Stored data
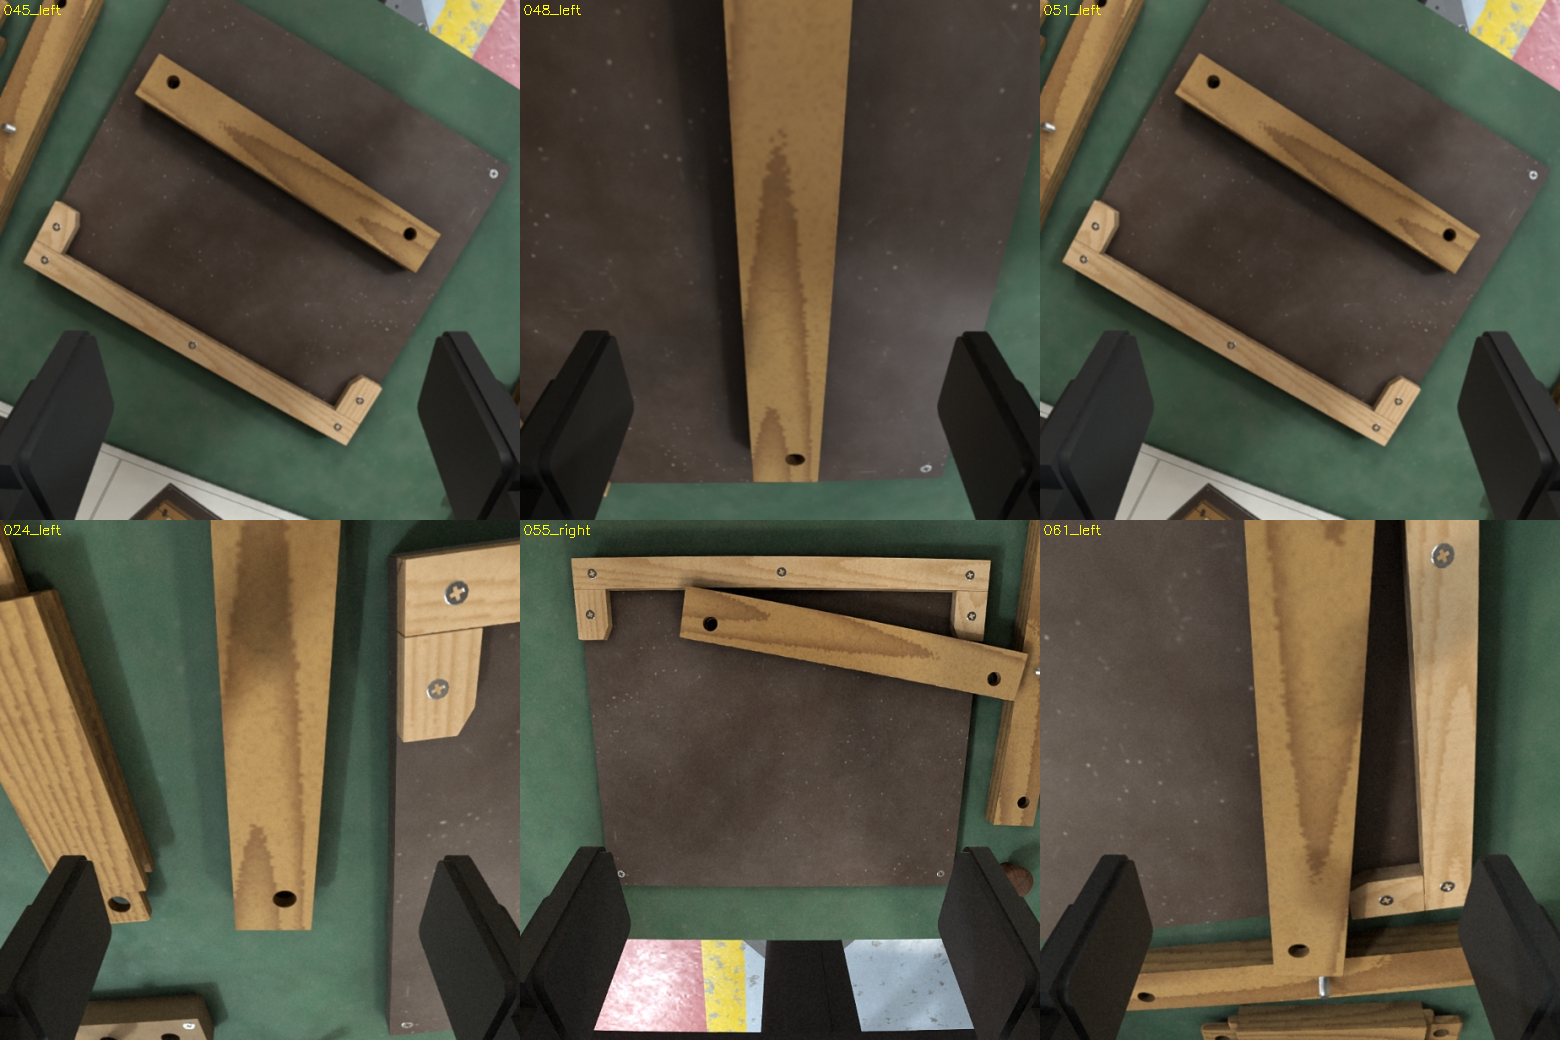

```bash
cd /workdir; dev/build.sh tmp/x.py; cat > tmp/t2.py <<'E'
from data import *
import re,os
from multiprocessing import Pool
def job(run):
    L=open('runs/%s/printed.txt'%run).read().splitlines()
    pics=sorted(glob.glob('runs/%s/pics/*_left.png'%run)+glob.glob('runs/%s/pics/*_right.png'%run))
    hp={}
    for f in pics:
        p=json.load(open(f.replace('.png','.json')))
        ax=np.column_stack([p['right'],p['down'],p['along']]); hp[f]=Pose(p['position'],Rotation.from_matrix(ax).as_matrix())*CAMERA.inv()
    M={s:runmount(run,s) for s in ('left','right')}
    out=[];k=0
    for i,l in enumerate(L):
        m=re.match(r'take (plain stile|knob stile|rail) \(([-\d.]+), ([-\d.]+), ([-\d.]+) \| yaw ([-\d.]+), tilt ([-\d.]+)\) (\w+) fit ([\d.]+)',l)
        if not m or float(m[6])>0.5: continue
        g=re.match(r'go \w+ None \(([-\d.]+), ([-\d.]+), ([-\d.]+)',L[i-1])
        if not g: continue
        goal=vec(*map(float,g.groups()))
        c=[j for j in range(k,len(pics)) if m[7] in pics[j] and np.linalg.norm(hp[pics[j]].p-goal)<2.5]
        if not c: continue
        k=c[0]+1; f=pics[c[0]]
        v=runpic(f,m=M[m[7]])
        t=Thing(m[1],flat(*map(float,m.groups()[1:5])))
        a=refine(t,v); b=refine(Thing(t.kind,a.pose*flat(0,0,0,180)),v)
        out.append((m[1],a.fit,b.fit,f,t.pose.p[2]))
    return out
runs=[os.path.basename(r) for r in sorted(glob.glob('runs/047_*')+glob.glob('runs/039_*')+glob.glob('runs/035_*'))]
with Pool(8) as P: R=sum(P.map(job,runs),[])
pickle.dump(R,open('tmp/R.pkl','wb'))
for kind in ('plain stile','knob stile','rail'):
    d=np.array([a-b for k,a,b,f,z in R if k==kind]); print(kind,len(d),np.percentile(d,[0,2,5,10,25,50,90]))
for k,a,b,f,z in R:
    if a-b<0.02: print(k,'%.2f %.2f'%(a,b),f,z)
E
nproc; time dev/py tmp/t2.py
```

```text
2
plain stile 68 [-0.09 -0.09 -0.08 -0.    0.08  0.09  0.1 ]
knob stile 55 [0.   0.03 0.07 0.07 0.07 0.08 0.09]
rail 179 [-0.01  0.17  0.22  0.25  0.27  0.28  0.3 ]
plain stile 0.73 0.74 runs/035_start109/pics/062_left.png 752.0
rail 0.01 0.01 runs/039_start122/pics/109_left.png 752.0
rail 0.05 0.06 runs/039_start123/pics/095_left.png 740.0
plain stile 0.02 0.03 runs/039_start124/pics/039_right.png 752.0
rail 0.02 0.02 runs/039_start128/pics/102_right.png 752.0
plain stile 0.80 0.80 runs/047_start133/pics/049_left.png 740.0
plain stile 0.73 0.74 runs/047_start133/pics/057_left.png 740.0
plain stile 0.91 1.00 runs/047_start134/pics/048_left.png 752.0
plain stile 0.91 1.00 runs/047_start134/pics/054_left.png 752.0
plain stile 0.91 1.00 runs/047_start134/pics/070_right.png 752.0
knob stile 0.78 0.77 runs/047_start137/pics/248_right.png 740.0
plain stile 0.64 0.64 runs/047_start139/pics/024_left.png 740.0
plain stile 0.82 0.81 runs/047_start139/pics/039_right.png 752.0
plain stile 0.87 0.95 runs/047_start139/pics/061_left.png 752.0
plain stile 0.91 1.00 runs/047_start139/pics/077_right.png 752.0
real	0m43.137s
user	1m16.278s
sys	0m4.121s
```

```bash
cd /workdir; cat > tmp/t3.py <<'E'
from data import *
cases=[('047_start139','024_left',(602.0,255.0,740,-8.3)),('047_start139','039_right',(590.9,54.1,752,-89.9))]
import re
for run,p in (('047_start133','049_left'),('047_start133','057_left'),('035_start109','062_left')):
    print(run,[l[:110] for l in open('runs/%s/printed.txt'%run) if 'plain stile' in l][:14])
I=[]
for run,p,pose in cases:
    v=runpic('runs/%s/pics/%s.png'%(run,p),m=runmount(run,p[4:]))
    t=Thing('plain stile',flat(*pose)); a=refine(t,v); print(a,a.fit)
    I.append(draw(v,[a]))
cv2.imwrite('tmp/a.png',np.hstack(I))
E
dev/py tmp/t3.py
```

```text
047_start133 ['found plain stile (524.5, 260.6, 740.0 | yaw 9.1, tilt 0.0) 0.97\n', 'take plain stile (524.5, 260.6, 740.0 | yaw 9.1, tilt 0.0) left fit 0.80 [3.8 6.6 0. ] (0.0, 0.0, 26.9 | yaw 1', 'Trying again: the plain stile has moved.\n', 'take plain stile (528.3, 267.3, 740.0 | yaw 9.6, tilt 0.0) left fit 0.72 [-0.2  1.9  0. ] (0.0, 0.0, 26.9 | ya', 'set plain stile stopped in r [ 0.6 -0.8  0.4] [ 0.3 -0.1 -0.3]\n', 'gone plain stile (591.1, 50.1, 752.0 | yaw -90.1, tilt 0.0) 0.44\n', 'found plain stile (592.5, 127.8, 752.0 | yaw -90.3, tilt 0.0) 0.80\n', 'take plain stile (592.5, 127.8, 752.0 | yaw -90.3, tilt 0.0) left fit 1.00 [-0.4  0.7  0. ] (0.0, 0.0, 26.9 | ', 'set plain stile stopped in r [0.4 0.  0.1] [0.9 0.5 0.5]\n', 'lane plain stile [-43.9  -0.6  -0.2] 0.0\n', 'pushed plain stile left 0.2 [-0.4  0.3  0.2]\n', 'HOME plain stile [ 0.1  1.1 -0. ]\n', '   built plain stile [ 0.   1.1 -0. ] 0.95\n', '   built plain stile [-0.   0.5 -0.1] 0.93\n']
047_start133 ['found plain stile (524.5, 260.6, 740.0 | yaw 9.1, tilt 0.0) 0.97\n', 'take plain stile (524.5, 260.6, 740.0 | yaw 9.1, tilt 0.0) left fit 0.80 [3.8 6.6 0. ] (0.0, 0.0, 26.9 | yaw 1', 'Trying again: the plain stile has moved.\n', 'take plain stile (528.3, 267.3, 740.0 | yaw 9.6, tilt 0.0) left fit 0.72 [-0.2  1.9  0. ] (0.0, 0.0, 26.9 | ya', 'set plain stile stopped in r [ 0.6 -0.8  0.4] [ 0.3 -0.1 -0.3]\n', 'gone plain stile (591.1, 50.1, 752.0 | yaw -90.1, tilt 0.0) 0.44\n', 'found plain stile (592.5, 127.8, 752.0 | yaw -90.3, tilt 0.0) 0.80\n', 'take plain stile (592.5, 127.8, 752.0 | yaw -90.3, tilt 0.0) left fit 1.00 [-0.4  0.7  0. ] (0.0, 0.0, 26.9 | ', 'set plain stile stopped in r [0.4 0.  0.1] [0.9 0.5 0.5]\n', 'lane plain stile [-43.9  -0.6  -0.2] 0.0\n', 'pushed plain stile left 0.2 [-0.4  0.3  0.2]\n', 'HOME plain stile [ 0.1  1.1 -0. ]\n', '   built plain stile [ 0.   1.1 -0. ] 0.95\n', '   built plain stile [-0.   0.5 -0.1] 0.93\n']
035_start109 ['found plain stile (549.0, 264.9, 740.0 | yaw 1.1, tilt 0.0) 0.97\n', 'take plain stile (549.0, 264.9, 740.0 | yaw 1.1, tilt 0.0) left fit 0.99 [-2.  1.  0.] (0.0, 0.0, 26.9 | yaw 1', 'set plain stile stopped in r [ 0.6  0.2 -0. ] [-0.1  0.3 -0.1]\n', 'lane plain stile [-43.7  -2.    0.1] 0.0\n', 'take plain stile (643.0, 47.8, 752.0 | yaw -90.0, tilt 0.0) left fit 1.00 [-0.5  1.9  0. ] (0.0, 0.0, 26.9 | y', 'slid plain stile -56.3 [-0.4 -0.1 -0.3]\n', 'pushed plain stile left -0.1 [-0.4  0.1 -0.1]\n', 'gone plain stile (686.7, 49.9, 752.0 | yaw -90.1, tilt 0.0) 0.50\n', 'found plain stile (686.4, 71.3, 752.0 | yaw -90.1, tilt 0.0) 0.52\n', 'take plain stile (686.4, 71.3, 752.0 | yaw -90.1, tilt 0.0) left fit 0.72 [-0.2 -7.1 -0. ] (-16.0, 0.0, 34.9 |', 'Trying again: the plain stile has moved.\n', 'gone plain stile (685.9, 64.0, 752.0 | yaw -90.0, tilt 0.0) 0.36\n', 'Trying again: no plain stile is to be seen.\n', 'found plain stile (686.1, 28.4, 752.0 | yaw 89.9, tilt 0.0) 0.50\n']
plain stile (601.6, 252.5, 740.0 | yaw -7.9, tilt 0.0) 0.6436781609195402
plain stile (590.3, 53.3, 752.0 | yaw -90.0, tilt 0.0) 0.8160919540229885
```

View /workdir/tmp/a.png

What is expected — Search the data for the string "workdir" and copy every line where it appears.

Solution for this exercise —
cd /workdir; dev/build.sh tmp/x.py; cat > tmp/t2.py <<'E'
cd /workdir; cat > tmp/t3.py <<'E'
View /workdir/tmp/a.png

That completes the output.